Depositionsmechanismen in der Inhalationstherapie
Neben der anatomischen Struktur spielen u. a. folgende Faktoren bei der Deposition von Medikamenten in Lunge und Atemwegen eine wichtige Rolle.
- 1. Form, Größe und Depositionsmechanismen der inhalierten Partikel
- 2. Intensität und Profil des inspiratorischen Atemflusses des Patienten
- 3. Eigenschaften des verwendeten Inhalators
- 4. Die korrekte Anwendung der gerätespezifischen Inhalationstechnik
Diese Faktoren werden im Folgenden näher beleuchtet.
Partikelform und -größe
Die Effektivität der Deposition inhalierter Partikel an den Bronchialwänden wird maßgeblich durch deren Morphologie beeinflusst. Sphärische, spitze oder irregulär geformte Partikel weisen unterschiedliche Adhäsionseigenschaften auf. Manche Partikel werden als Komplexe oder Aggregate inhaliert und müssen zunächst dispergiert werden, bevor sie ihre Zielrezeptoren erreichen können. Die Größe der Partikel ist der Hauptfaktor, der bestimmt, ob und wie weit sie in die Lunge vordringen. Die Größe wird international als „mass median aerodynamic diameter“ (MMAD) angegeben. Der MMAD repräsentiert den medianen Durchmesser der Partikel, die in ihrer Gesamtheit die Masse des Aerosols bilden. Die Angabe erfolgt in Mikrometern, was zur etablierten Klassifikation als „Feinstaub“ („particulate matter“, PM) geführt hat.
Depositionsmechanismen
Nach der Inhalation erfolgt die Deposition der Arzneimittelpartikel in Abhängigkeit von ihrer Größe durch verschiedene physikalische Prozesse.
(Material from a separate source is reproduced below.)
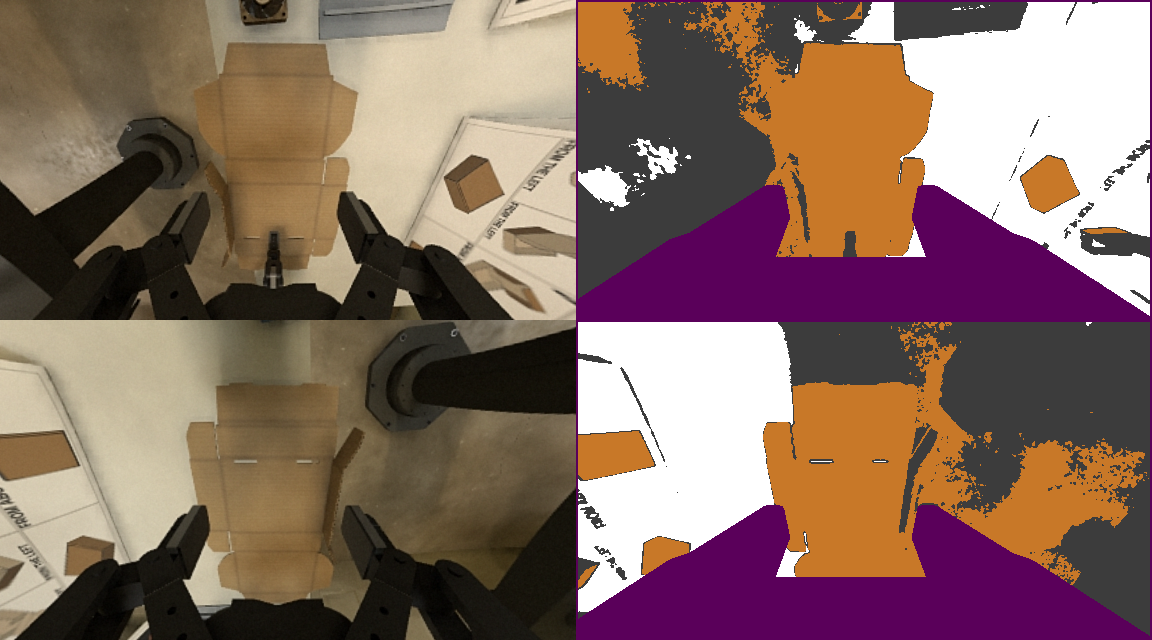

Die Hauptmechanismen sind Impaktion, Sedimentation und Diffusion, wobei auch Kombinationen dieser Prozesse auftreten können.
Impaktion
Bei der Inhalation durch den Mund treffen die Partikel im Luftstrom unmittelbar auf eine 90°-Krümmung in Höhe des Retropharynx. Größere Partikel mit einem MMAD über 5 μm sind aufgrund ihrer Trägheit nicht in der Lage, abrupten Richtungsänderungen zu folgen, und prallen daher gegen die Atemwegswände. Das bedeutet, dass sich große Partikel überwiegend im Mund- und Rachenraum und in den oberen Abschnitten des Bronchialtraktes ablagern. Meist werden diese Partikel anschließend verschluckt und über den Gastrointestinaltrakt wieder ausgeschieden. Für die meisten inhalativen Therapien ist die Deposition via Impaktion nicht erwünscht.
Sedimentation
Mit zunehmender Verzweigung der Bronchien verlangsamt sich der Luftstrom. Partikel im Größenbereich von 0,5 bis 5 µm sinken aufgrund der Schwerkraft langsam ab. Auf diese Weise erfolgt ihre Ablagerung primär in den mittleren und peripheren Atemwegsabschnitten, nachdem die Luftströmung an Geschwindigkeit verloren hat. Damit die feinen Partikel genügend Zeit haben zu sedimentieren, wird Idealerweise nach dem Inhalationsmanöver der Atem für ca. zehn Sekunden angehalten. Die Sedimentation ist für die meisten COPD-Medikamente der effektivste Mechanismus der Deposition und kann durch Anhalten des Atems nach der Inhalation noch verstärkt werden.
Diffusion
Für Partikel mit einem MMAD unter 0,5 μm ist die Diffusion der Hauptmechanismus der Deposition. Sie basiert auf der Brownschen Molekularbewegung, die durch Kollisionen mit Gasmolekülen verursacht wird. Die Diffusionsbewegung intensiviert sich mit abnehmender Partikelgröße und mit reduzierter Strömungsgeschwindigkeit, wodurch sie besonders in den unteren Atemwegen und Alveolen relevant wird. Allerdings werden viele dieser ultrafeinen Partikel aufgrund ihrer geringen Größe entweder wieder ausgeatmet oder diffundieren nach Erreichen der Alveolen in die Blutbahn. Eine optimale Diffusion ist nur wünschenswert, wenn eine systemische Wirkung oder eine Deposition in den tiefsten Lungenabschnitten angestrebt wird.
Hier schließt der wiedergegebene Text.